There is nothing more frustrating than sorting through the mountains of data that get rolled into a forecast. Each rep makes an estimate, which rolls into managers, who eventually present their forecast to a leader. Some managers allow reps to make an estimate based on dollars– without specifying which deals will close, while others force attention on individual opportunities. Either way, by the time the forecast makes it to company leaders it’s an amalgamation of so much data that it’s difficult to determine what’s important. No wonder most forecasts are inaccurate!

With AI now putting the sales forecasting process under a microscope, leaders are discovering that only a small percentage of closed deals were predicted accurately in advance.

Why do reps over-forecast? When are reps most likely to under-forecast?

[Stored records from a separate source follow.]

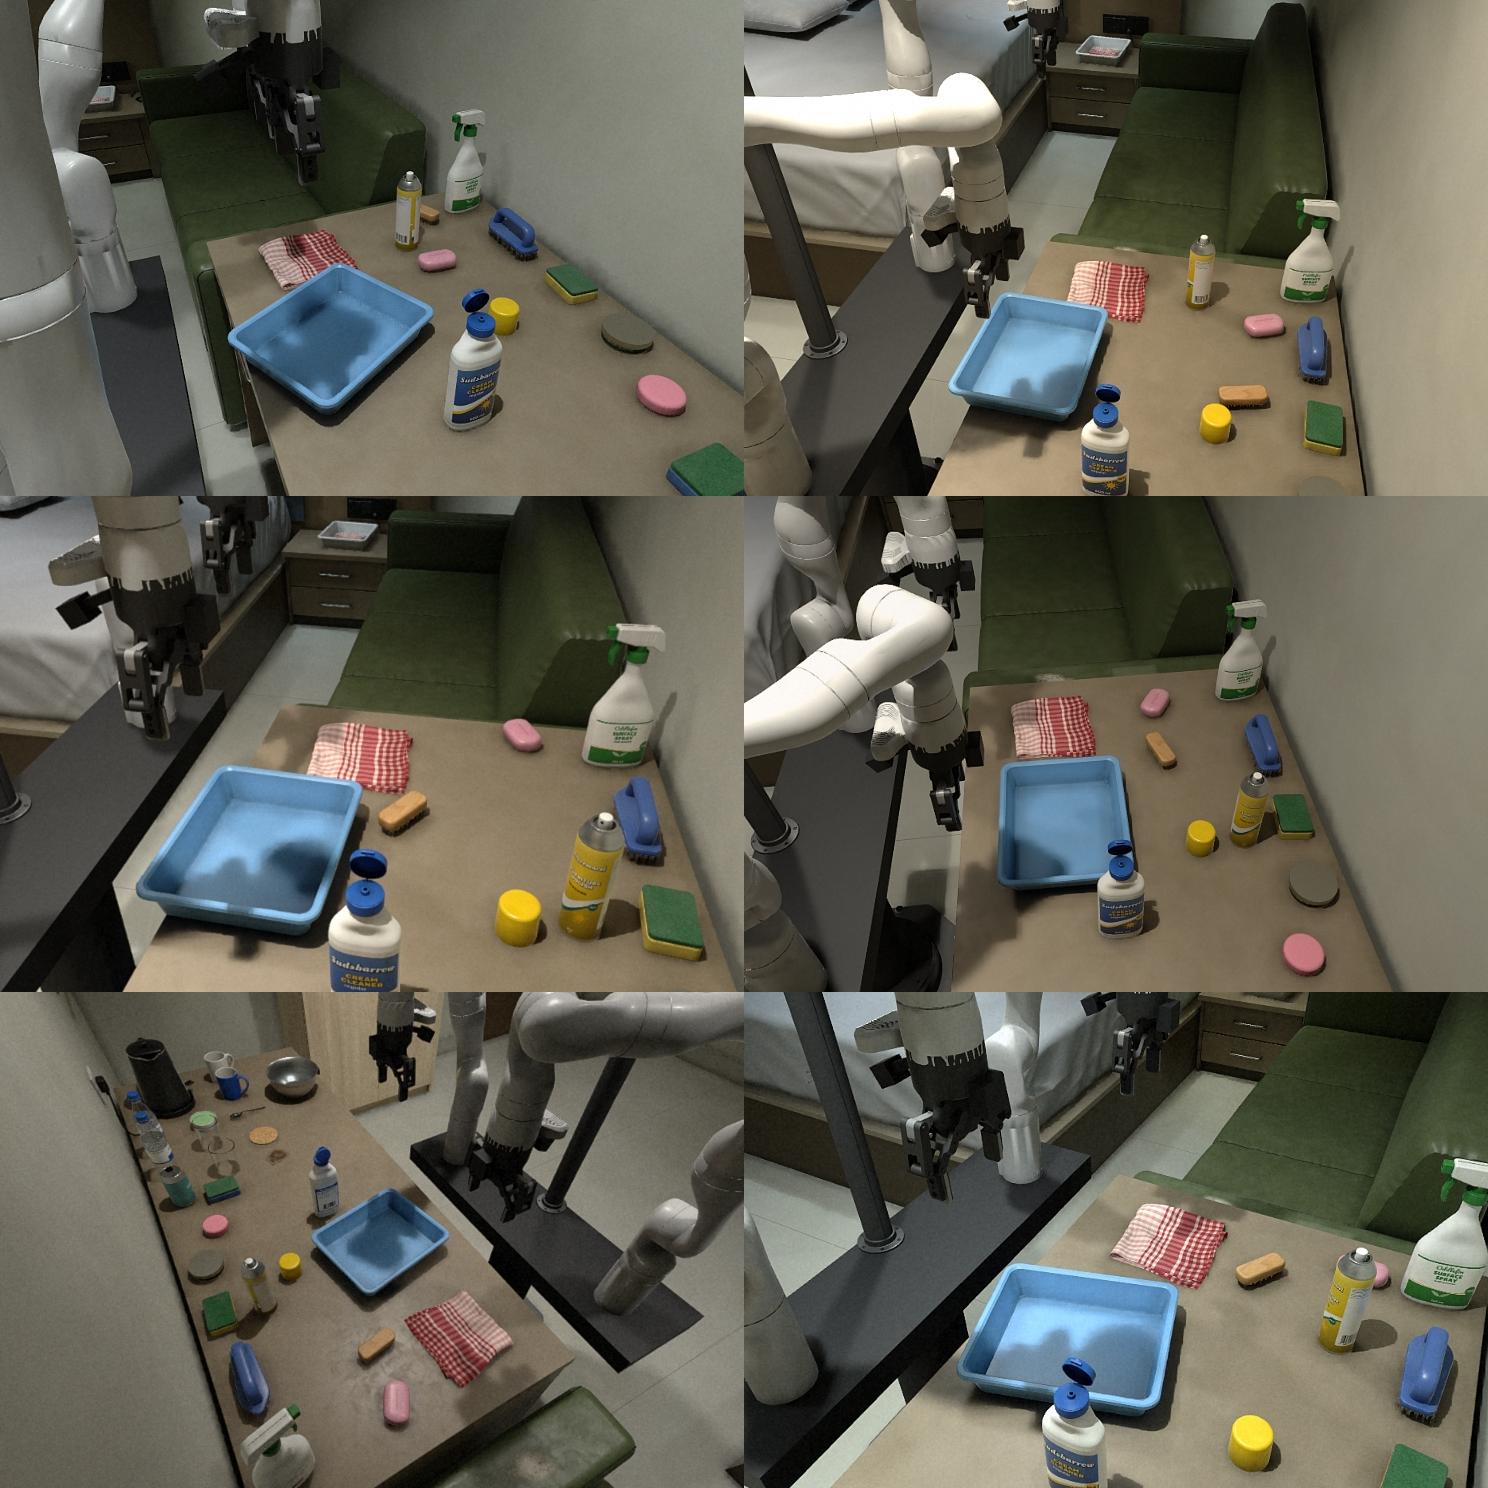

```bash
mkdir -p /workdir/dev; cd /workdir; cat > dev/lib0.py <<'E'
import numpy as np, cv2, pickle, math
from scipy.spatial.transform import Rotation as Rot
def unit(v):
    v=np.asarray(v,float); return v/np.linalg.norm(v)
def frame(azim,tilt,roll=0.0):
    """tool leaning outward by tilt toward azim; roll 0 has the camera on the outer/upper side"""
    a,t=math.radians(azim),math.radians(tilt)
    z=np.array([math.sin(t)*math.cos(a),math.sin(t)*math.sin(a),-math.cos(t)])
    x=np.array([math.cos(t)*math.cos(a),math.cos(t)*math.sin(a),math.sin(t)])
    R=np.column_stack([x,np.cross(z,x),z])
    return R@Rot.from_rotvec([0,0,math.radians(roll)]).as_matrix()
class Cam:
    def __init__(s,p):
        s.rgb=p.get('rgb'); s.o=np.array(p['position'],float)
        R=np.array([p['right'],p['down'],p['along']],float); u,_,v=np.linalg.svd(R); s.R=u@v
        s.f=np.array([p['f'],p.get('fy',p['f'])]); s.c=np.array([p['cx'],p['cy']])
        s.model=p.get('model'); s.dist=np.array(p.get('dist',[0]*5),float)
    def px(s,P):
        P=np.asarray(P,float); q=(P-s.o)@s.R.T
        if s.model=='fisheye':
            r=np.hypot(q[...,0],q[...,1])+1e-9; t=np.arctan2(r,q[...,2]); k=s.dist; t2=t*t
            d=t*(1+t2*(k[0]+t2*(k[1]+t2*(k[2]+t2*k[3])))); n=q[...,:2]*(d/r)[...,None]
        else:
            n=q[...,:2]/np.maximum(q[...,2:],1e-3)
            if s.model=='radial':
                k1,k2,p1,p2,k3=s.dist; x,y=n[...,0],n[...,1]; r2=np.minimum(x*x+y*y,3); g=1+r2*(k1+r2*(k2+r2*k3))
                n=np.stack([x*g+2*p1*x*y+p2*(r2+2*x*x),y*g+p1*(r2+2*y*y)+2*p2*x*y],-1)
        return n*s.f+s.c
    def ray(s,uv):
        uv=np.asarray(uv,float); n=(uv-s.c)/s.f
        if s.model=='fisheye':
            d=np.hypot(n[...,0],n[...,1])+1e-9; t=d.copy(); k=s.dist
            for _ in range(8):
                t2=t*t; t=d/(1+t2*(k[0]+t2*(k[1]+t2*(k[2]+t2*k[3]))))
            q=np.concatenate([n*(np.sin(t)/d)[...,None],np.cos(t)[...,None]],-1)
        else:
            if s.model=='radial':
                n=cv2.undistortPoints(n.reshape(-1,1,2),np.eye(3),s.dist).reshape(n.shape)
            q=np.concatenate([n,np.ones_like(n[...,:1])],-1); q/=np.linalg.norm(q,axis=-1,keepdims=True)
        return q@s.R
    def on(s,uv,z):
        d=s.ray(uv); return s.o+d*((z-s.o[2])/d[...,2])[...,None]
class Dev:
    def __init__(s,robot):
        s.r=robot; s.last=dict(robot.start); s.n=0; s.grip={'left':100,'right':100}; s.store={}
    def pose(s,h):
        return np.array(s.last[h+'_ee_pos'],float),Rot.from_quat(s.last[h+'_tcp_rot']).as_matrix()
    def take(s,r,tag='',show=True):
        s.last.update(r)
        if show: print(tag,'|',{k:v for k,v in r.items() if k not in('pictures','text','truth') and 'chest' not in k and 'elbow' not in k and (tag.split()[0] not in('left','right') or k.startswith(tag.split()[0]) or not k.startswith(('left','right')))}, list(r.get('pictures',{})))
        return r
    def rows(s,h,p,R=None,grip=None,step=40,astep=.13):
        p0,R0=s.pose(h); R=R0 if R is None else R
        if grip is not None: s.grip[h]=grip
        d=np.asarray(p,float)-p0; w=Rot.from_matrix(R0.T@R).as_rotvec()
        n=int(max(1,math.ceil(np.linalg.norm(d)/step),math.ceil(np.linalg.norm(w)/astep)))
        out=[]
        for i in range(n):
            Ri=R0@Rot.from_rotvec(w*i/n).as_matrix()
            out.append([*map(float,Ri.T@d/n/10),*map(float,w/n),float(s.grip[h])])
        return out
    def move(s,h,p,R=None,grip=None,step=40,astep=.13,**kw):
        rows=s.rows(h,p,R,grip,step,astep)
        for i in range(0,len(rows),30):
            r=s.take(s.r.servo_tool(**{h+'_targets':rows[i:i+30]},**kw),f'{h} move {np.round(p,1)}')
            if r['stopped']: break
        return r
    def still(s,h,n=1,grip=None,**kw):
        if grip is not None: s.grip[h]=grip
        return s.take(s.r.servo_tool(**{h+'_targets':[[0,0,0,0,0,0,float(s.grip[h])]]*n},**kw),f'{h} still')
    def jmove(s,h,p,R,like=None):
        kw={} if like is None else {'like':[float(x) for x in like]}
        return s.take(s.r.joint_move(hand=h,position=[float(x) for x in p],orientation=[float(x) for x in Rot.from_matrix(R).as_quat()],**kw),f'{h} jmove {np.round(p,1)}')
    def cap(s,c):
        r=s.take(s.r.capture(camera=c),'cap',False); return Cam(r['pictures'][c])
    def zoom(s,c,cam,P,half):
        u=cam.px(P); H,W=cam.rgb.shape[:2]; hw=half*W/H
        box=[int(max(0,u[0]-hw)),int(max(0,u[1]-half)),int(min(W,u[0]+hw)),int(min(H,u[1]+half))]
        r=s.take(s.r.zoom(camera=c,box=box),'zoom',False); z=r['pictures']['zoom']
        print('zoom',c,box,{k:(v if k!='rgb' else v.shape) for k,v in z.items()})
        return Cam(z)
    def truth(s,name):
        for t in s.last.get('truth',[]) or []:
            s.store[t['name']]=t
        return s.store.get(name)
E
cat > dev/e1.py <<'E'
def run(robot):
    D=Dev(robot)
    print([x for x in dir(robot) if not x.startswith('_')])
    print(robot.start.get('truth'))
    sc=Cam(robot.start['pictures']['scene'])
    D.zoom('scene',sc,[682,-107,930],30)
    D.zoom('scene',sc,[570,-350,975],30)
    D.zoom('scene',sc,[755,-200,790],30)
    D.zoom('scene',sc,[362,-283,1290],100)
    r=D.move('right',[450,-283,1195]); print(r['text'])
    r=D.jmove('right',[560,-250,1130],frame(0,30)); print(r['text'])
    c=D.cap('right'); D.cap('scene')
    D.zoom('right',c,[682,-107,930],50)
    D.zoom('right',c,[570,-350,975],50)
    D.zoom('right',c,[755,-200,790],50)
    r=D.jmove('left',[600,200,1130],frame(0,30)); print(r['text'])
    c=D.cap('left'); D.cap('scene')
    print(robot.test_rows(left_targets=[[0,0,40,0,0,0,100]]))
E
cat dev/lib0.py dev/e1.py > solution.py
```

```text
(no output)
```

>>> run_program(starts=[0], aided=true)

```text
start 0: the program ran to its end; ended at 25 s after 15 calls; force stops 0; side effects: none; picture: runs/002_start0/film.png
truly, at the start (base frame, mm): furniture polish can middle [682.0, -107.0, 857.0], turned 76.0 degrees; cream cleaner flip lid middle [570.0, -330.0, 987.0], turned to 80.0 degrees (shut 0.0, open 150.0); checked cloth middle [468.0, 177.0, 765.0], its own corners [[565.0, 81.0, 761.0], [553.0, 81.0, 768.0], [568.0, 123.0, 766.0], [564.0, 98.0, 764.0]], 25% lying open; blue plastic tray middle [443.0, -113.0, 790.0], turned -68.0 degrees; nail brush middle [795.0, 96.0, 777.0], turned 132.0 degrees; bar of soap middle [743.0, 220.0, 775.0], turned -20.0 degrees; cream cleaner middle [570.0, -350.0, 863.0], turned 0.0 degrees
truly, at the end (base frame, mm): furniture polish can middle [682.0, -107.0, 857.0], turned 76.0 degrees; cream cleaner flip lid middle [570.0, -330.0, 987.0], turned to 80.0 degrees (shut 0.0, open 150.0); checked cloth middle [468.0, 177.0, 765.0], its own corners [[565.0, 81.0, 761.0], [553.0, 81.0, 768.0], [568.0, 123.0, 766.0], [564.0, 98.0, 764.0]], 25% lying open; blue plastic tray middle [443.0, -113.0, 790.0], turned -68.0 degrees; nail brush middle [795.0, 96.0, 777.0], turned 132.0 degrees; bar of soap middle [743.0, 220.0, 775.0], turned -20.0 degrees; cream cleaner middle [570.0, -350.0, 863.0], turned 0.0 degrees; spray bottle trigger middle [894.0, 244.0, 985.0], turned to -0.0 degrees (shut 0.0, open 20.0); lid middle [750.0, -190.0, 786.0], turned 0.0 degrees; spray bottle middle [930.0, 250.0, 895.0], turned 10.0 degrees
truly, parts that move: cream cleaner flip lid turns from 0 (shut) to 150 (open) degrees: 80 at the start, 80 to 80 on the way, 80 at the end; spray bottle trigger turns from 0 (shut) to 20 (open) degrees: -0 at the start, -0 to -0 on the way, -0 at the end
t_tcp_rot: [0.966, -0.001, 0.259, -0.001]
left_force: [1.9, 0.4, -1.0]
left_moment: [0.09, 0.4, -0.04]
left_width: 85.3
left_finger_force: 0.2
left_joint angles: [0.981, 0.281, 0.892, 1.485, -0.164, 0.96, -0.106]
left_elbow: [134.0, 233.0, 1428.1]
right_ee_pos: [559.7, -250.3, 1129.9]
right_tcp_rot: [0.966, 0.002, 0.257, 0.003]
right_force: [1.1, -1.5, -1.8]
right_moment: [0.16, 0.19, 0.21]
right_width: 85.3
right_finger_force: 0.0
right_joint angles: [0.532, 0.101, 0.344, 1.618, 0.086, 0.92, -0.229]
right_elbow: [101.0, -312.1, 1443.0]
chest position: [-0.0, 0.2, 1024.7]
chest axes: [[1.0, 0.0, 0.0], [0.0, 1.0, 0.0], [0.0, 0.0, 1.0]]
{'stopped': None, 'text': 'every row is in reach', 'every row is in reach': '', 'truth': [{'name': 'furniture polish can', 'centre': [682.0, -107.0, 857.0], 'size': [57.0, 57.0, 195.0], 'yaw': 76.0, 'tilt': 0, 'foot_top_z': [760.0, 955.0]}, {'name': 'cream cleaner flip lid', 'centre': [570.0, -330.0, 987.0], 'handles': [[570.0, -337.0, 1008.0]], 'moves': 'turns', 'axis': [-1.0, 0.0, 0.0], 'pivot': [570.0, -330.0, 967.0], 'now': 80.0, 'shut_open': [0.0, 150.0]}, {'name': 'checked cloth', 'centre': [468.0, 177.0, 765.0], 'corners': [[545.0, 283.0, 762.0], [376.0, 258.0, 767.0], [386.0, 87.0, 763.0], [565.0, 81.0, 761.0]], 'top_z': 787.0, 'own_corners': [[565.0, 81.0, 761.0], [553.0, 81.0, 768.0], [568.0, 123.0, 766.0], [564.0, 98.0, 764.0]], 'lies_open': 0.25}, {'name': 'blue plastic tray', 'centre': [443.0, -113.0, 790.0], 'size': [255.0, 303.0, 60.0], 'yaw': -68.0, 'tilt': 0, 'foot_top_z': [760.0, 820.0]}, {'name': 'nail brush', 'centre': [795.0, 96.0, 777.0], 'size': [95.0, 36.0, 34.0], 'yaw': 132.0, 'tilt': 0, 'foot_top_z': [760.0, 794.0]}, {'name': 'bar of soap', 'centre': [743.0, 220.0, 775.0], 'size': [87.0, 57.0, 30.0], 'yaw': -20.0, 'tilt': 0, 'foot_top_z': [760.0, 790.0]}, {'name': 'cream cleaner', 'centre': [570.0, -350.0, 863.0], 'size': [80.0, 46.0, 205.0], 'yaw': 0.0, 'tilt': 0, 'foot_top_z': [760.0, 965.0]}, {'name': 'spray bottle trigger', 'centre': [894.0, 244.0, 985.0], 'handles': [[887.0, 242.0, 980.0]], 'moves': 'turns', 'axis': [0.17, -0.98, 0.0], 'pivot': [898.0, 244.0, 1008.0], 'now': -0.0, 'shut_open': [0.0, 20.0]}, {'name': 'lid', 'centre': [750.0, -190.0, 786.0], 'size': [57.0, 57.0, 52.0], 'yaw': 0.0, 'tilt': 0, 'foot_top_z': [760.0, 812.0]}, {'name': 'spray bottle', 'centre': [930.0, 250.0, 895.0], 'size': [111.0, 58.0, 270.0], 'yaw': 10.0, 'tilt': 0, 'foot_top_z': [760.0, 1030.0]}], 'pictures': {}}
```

Inaccuracies in the forecasting process more often than not are a result of human behavior. Reps tend to over-forecast because they believe their deals will close or are unable to admit when a deal has gone south. On the other hand, if a rep has already hit their quota for the period they might try to push remaining deals into a future period by under forecasting.

The ideal forecasting process eliminates emotion and personal agendas to get to the ‘closability essence’ of the pipeline.

How does over- and under-forecasting impact sales leadership? According to data from our recent study, which analyzed over a quarter million sales opportunities, only 28.1% of closed deals (closed won or closed lost) were predicted accurately by sales teams 90 days out. This is worse than flipping a coin and guessing the outcome of the toss.

Inaccurate predictions have a big impact on sales leaders in how they manage their reps. Over-forecasted deals draw the attention of sales leaders when they shouldn’t, and under-forecasted deals never get the attention they deserve. In a world where emotion and personal agendas drive the forecast, this is always the problem. But sales leaders are stuck in the middle–they can either trust their reps and focus their attention on the wrong deals, or they can try to understand every single deal and make their own judgement– something almost no sales leader has time to do.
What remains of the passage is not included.